STILLWATER, Okla. – Two Oklahoma State University researchers have received a US patent in connection with their Shipping Fever-related research. Sahlu Ayalew, PhD, assistant research professor, and Anthony Confer, DVM, PhD, a Regents professor and Endowed Chair in Food Animal Research, are both with the Department of Veterinary Pathobiology at OSU’s Center for Veterinary Health Sciences.

They hold Patent No. 7,794,734, B2 for “Mannheimia haemolytica Chimeric Outer Membrane Protein PLPE and Leukotoxin Epitopes as a Vaccine or Vaccine component against Shipping Fever.” It is estimated that bovine respiratory disease (BRD)/Shipping Fever costs Oklahoma ranchers as much as $200 million annually. On a nationwide basis, BRD costs the beef cattle industry more than $800 million per year in lost productivity, death losses and treatment costs.

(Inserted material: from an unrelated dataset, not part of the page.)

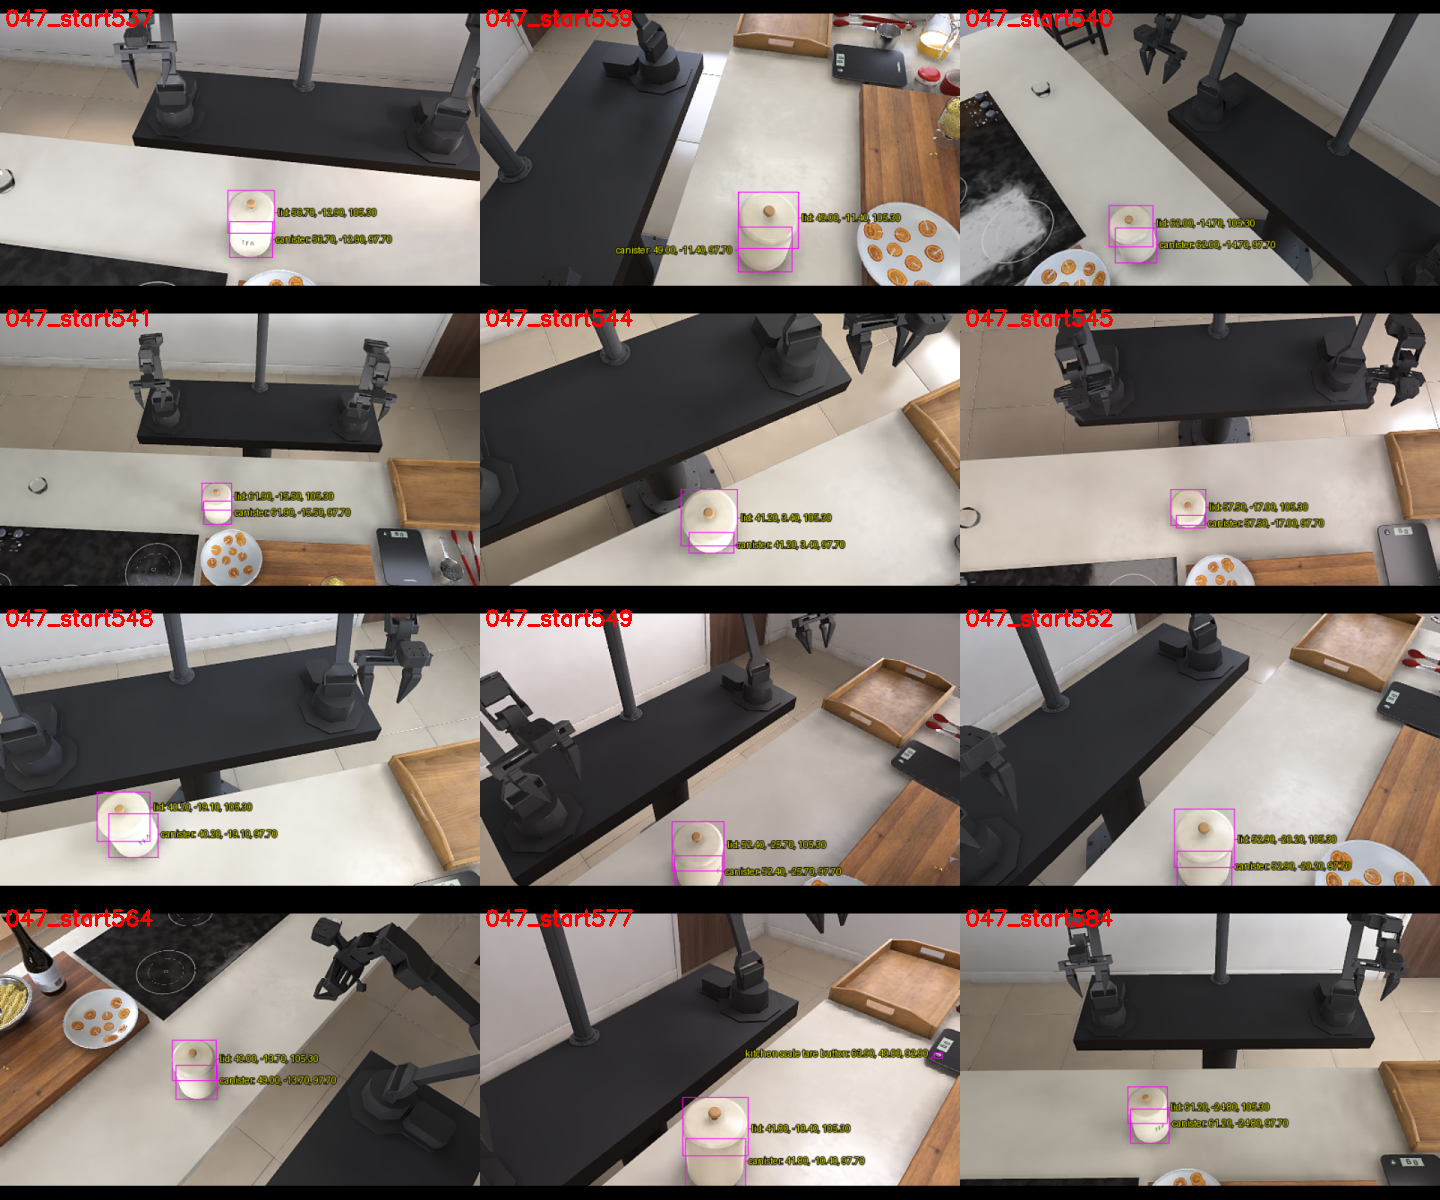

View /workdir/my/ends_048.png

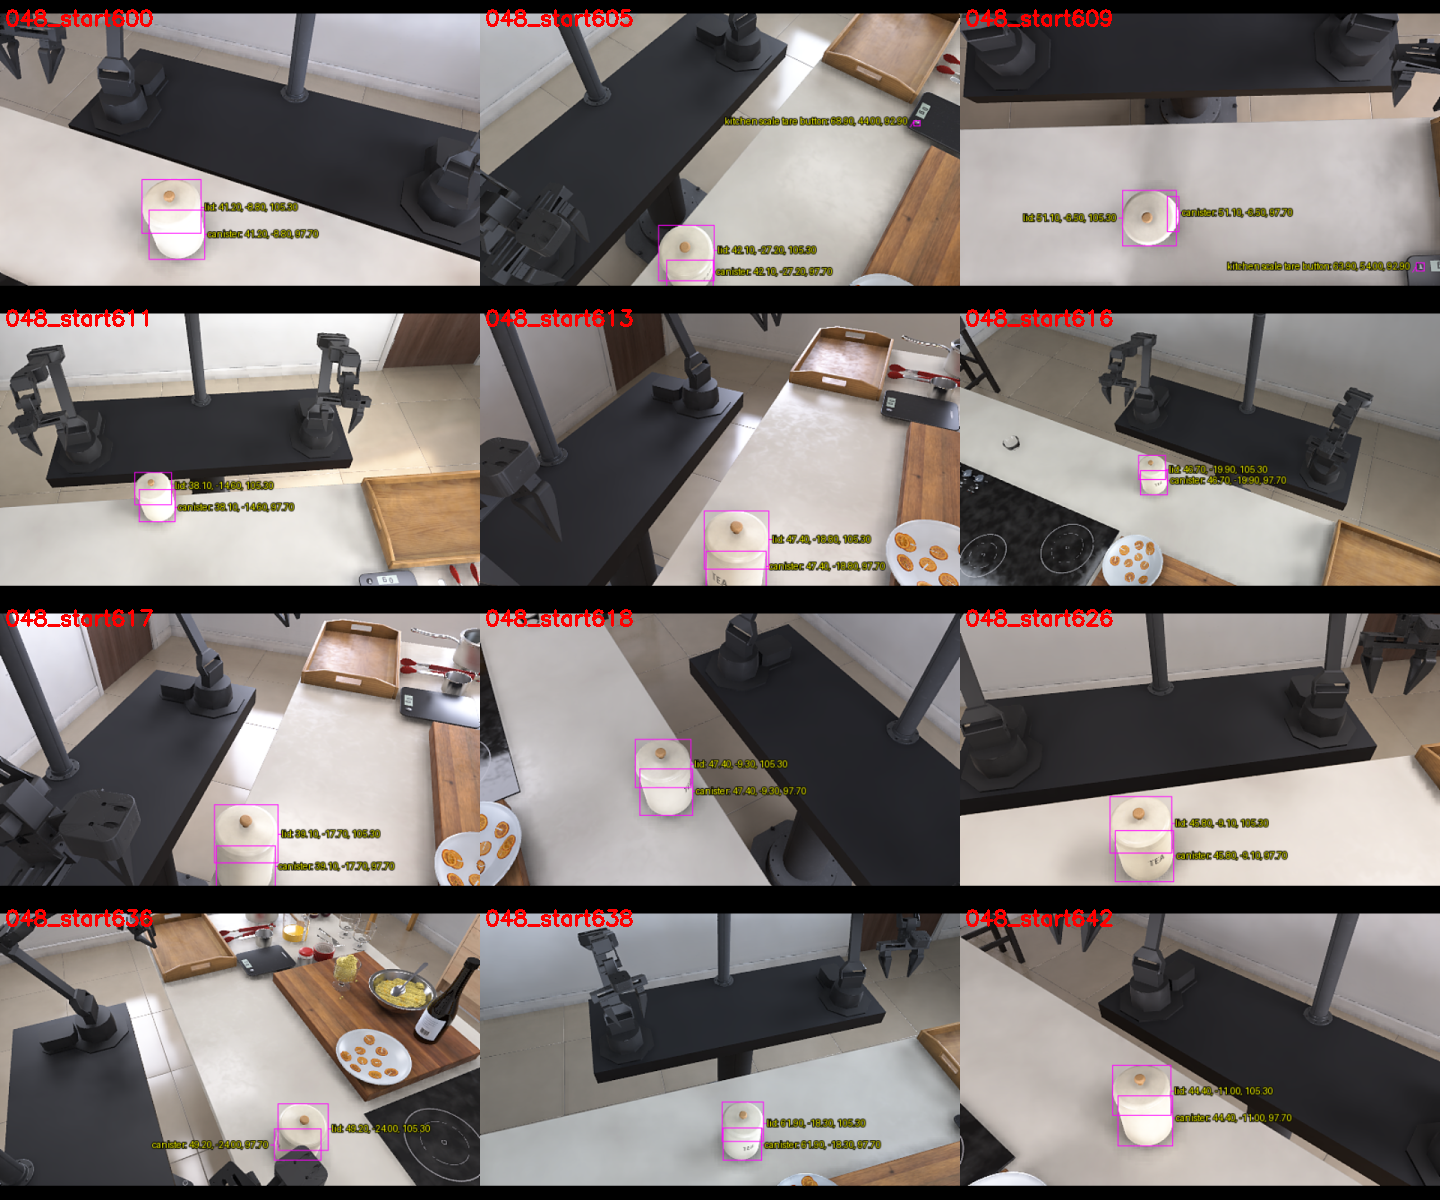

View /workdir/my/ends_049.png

Ayalew explained the researchers took the genes for the immunodominant epitope of the outer membrane protein, PlpE, and the leukotoxin neutralizing epitope for leukotoxin and engineered them such that the engineered gene expresses one protein (chimeric protein). “Vaccination of calves with the new protein is as effective as vaccination with the two whole proteins and eliminates the toxicity of leukotoxin. Production of the new protein requires less work and less time overall without compromising the end result,” Ayalew added.

Efforts will now be made to market the protein to animal-health companies that could use the protein in a vaccine to help prevent Shipping Fever, a common component of bovine respiratory disease.